Receita usa provas da Lava-Jato para cobrar impostos atrasados de políticos

A Receita Federal pediu ao Supremo Tribunal Federal (STF) o compartilhamento de provas de processos da Operação Lava-Jato envolvendo  Renan Calheiros, Romero Jucá, Fernando Collor, José Sarney e Edison Lobão.

O objetivo da receita é recuperar impostos que possivelmente deixaram de ser pagos pelos investigados.
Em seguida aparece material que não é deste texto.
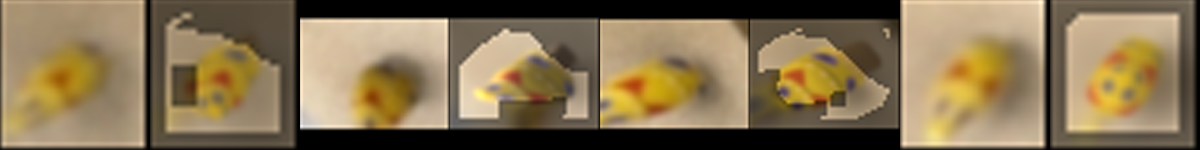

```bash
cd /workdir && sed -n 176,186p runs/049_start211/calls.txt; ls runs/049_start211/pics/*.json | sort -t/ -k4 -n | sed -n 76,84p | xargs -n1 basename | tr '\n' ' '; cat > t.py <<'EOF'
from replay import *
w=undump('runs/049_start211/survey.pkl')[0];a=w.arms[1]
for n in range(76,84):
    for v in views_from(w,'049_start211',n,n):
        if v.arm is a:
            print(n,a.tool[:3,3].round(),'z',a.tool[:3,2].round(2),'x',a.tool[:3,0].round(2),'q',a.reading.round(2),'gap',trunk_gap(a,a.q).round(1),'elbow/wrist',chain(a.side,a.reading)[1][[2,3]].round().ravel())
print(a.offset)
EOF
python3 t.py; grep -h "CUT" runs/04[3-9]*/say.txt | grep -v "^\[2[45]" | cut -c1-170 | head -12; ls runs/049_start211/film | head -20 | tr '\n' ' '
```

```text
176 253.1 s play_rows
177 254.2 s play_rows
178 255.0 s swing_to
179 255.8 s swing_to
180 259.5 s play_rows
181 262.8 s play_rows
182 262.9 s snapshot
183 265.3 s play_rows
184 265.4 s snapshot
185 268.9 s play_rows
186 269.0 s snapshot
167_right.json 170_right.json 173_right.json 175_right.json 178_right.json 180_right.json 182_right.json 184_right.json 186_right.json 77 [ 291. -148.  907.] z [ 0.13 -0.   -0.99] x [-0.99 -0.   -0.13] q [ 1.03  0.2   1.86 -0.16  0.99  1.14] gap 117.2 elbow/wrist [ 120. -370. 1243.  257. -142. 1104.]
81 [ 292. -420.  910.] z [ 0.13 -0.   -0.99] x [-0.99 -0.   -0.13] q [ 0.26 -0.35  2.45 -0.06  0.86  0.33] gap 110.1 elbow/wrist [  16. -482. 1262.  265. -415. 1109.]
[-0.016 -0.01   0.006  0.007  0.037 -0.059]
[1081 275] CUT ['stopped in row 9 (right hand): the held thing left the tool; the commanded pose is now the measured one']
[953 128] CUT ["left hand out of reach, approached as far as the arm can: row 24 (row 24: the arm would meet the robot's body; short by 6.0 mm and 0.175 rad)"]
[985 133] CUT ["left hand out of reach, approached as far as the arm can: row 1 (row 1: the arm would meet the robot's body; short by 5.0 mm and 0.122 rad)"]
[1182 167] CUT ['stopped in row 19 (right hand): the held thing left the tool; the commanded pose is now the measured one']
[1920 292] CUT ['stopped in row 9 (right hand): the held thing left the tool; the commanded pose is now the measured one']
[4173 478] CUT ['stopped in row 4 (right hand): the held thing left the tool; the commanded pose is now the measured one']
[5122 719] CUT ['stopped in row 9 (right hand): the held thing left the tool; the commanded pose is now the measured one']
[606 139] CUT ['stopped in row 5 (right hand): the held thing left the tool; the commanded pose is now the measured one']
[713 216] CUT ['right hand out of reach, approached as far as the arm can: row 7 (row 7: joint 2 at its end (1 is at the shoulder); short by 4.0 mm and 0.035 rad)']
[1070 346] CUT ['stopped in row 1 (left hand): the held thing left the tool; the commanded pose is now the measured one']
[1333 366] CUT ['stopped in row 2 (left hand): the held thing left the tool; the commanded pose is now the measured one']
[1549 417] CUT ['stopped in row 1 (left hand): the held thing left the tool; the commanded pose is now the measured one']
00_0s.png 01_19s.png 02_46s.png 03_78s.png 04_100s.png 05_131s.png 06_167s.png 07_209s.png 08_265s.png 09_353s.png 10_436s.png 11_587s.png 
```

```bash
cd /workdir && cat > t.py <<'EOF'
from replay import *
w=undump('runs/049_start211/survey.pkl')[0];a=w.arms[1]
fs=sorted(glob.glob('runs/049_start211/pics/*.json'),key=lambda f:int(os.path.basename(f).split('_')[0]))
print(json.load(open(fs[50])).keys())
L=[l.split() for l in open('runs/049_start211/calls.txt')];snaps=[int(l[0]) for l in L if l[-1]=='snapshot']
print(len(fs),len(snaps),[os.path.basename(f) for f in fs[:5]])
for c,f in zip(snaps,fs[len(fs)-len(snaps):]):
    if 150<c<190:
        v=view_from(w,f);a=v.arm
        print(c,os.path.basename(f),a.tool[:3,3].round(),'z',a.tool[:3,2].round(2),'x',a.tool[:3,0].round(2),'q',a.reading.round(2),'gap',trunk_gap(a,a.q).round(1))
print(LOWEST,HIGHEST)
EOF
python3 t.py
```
A decisão de dividir os documentos com a Receita caberá ao ministro Edson Fachin, relator da Lava-Jato no STF.

De acordo com o órgão, alguns dos alvos já têm procedimentos fiscais instaurados, enquanto outros ainda não, mas não esclarece quem exatamente. A Receita tem pressa porque, após cinco anos, a legislação não permite cobrar tributos atrasados.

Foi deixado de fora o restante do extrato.